CRÔNICA
Quem é normal?

 

As pessoas tomam remédios para agüentar o rojão da vida e se acreditarem normais

 

De repente, surge uma fissura grave na couraça dos psicólogos, psiquiatras e psicanalistas. As sessões com os pacientes não chegariam a lugar nenhum, dizem alguns. Os problemas e distúrbios de comportamentos hoje são resolvidos com drogas, afirmam outros.
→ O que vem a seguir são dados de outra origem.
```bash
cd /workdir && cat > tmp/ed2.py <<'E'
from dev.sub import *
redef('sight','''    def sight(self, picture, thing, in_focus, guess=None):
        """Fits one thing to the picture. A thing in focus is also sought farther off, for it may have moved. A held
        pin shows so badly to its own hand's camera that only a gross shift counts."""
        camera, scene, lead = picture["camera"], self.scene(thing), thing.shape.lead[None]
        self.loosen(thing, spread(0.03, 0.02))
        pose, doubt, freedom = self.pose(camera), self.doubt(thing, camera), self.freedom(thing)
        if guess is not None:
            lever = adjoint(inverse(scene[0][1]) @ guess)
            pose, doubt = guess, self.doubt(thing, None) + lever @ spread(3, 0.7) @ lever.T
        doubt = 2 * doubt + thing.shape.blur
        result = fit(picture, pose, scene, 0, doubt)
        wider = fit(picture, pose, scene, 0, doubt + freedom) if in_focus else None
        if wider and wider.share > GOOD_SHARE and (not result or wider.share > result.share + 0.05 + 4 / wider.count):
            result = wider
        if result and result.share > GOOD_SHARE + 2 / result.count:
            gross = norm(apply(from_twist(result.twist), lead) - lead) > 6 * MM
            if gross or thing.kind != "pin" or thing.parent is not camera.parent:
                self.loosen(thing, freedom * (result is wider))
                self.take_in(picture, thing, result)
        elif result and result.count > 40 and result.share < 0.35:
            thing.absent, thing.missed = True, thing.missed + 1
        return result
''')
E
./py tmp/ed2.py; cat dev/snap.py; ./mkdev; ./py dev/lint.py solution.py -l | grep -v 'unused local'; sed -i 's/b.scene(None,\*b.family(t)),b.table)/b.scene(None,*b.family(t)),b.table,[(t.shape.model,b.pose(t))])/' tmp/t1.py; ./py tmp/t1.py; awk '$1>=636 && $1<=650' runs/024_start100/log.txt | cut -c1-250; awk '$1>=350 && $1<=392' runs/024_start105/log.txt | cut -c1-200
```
Entretanto, na edição de Veja, de 14 de março, o psiquiatra americano Peter Kramer, [veja artigo abaixo], diz que: “todos os remédios da classe dos inibidores de recaptação de serotonina, da qual o Prozac faz parte, são, em minha opinião, antidepressivos medíocres.” Daí, por exemplo, tanta controvérsia sobre o Prozac e seus sucessores que deixaram milhares de divãs sem pacientes. Agora, os tricíclicos voltam para valer. Com quem a verdade ou a certeza?

Será por tal fato que na classe médica há gracejo antigo? Ele diz, mais ou menos, o seguinte: O clínico geral sabe tudo e não faz nada, o cirurgião não sabe nada e faz tudo e o psiquiatra nem sabe nada e nem faz nada. Mera piada, é claro.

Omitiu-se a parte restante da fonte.